Going “beyond the headlines,” popular American newscaster Anderson Cooper arrived in Manila on a Korean Air flight on Monday night to anchor CNN’s live special coverage of the aftermath of Supertyphoon “Yolanda.”
The host of “Anderson Cooper 360°” was with a throng of high-caliber anchors and reporters of global media networks that began to descend on the capital since Monday to report on the worst natural disaster to hit the Philippines.
Cooper, who came with a three-person TV crew, was scheduled to fly to the devastated city of Tacloban in Leyte but was prevented from leaving due to Tropical Depression “Zoraida.”

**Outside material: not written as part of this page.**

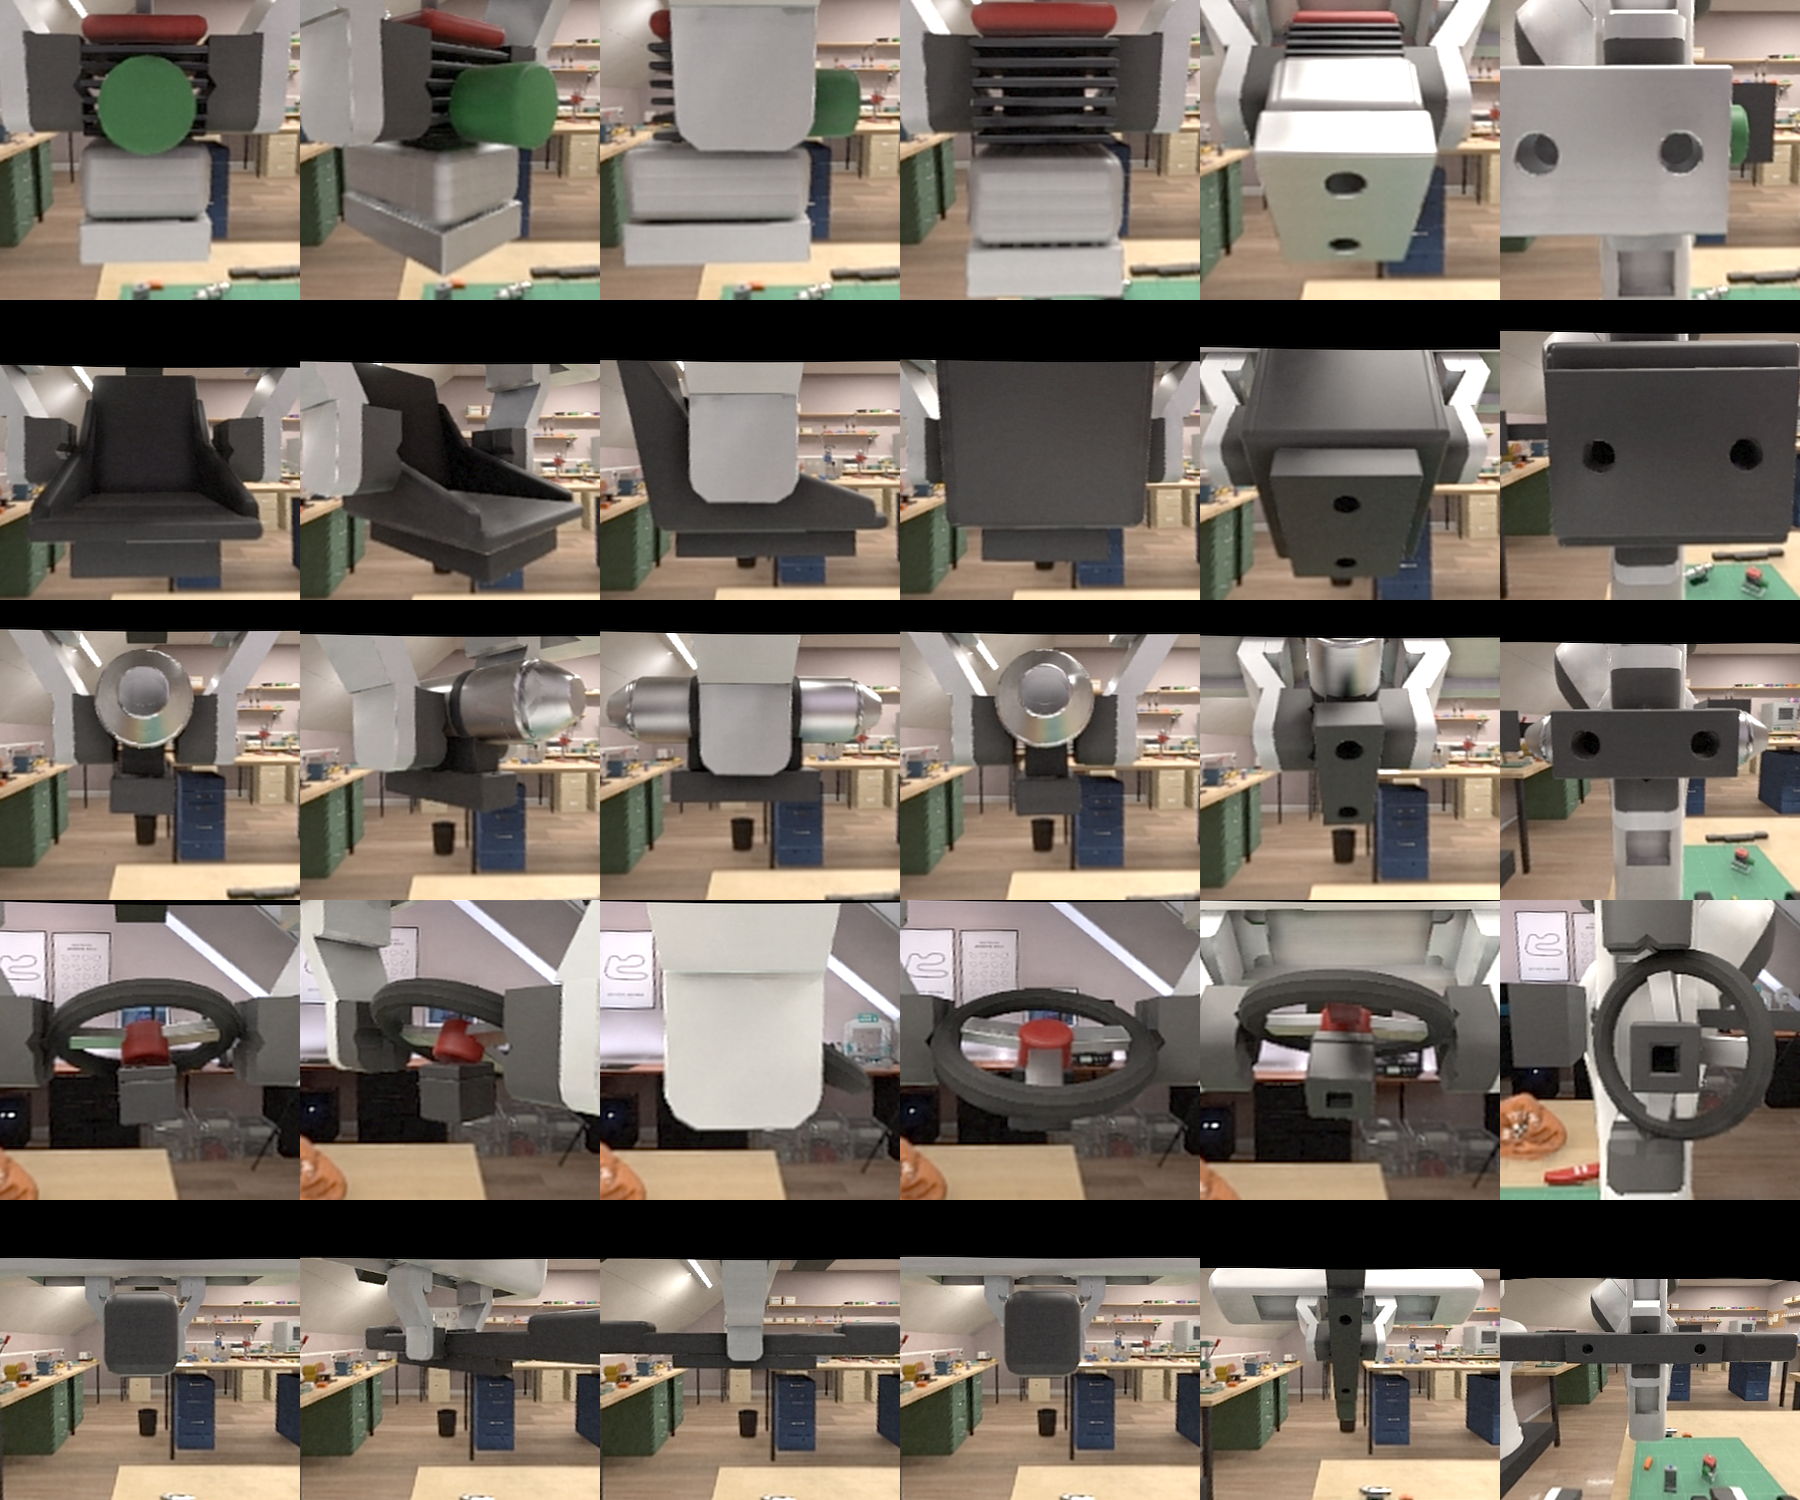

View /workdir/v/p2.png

His associates are Mary Anne Fox, Neil Hallsworth and Kari Pricher, according to Gilbert Lopez, a senior media accreditation and relations officer of Malacañang. Lopez picked up the team at Ninoy Aquino International Airport.
CNN’s rivals, Fox News and CBS News, have also deployed teams to the country: Daniel Gallo, William La Jeunesse and Keith Railey of Fox, and Seth Doane and Bradley Simpson of CBS.
Britain’s Sky News and Moldova’s IPN News Agency have also sent teams to cover the massive relief, rescue and recovery efforts being led by the national government and international donors in the Visayas.
Christiane Amanpour, host of CNN International’s nightly interview program “Amanpour,” might have beaten Cooper and his team to the draw. She had already interviewed President Aquino via a phone-patch call on Tuesday.
CNN has been at the forefront of the news coverage of Yolanda (international name: Haiyan) before it even made landfall on Thursday. On Friday, it canceled regular programming to give way to a special coverage of the typhoon.
Its reporters, Andrew Stevens and Paula Hancocks, were already in Tacloban before the typhoon struck.